Грант хмуро посмотрел на него. Они могли обсуждать дома вопросы по работе, не беспокоясь о мониторах. Но их разговор принял опасный оборот, возможно, даже уже оказался за чертой допустимого. У него уже не было уверенности. Он был измучен. Он думал, что обучение освободит его от тяжелой работы. Он хотел только обучения. Грант был прав, он совершенно не создан для выправления горячих животрепещущих ситуаций. Он слишком сильно переживал.
Янни кричал на него:
— Сочувствие — прекрасная штука, при разговорах. Но она не имеет никакого отношения к решению! Четко помни о том, кого лечишь!
И это имело для него огромное значение. Он не был создан для клинической психики.
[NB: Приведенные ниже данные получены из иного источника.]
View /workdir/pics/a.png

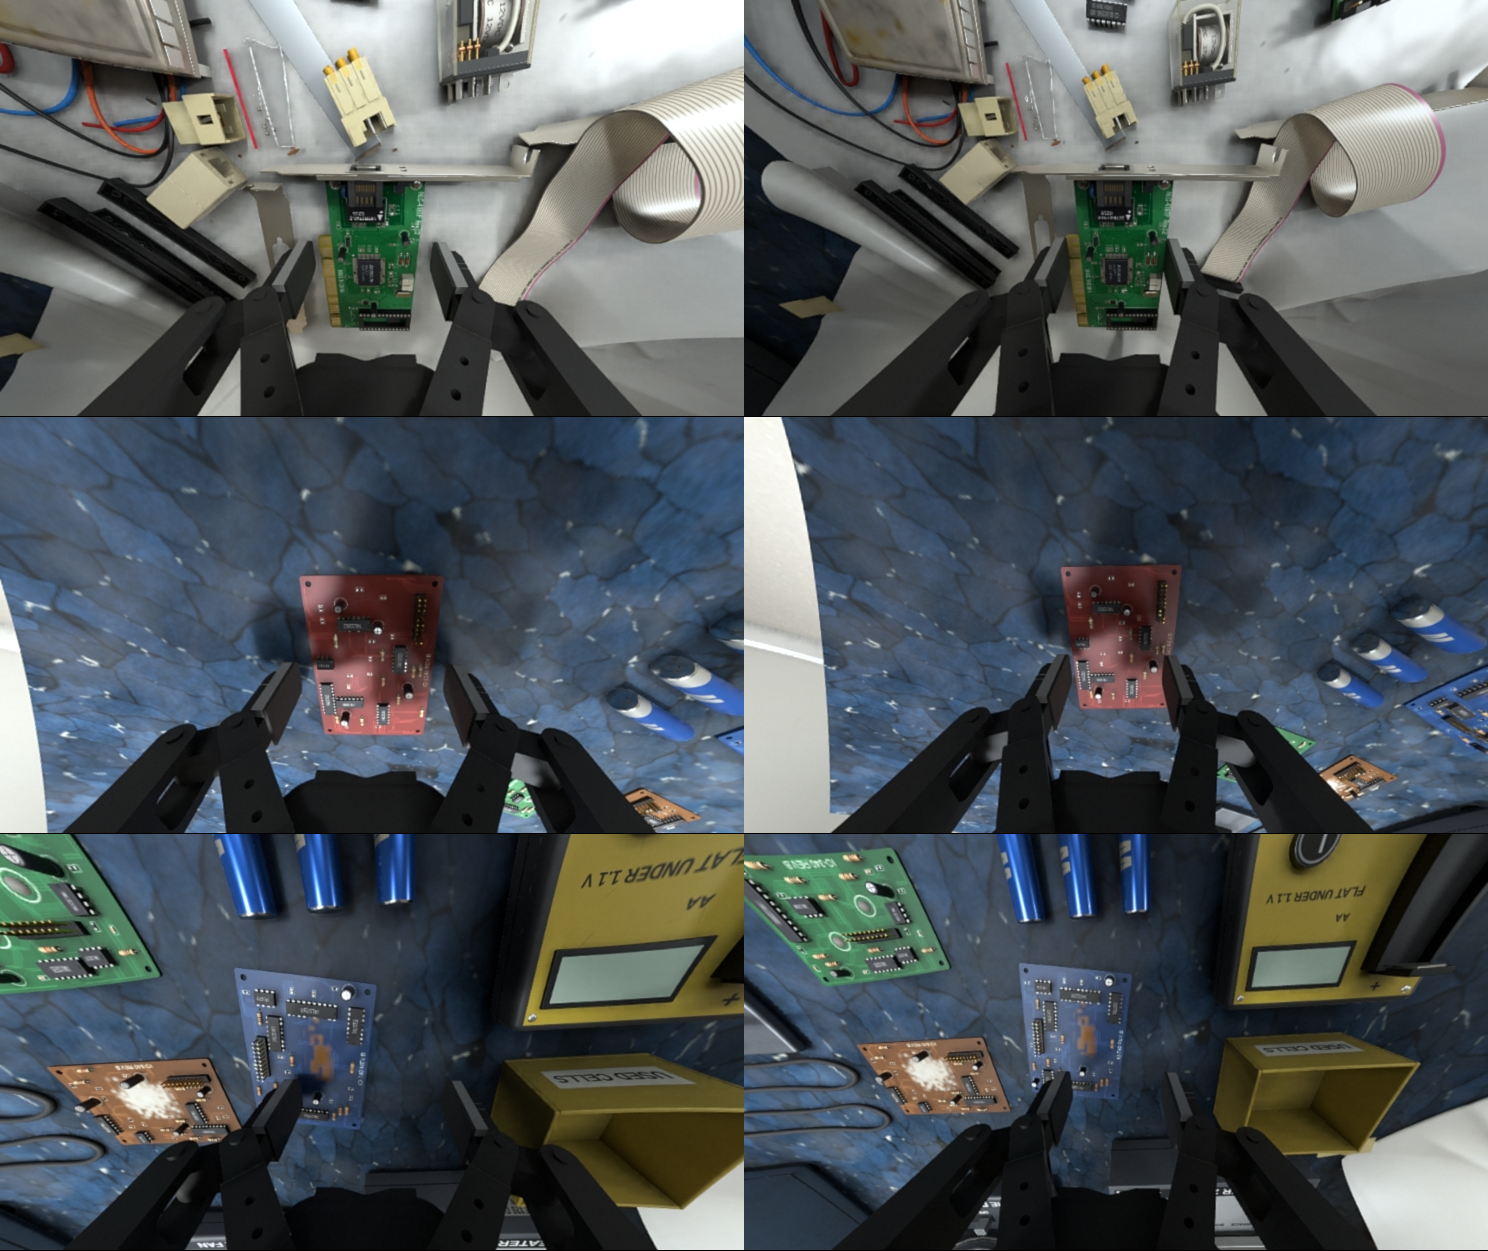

Потому что он не мог ее выправить, когда сам чувствовал эту боль.
Это был самый великодушный Дэниса и Жиро поступок по отношению к нему: возвращающий к работе, требующей допуска к секретности, восстанавливающей его карьеру в несколько другой области.
Это был своего рода ультиматум, полагал он; доброта, которая могла обернуться противоположностью, если он попытается уклониться от оказанной чести. Об этом ему постоянно приходилось думать. Даже когда они оказывали ему милости.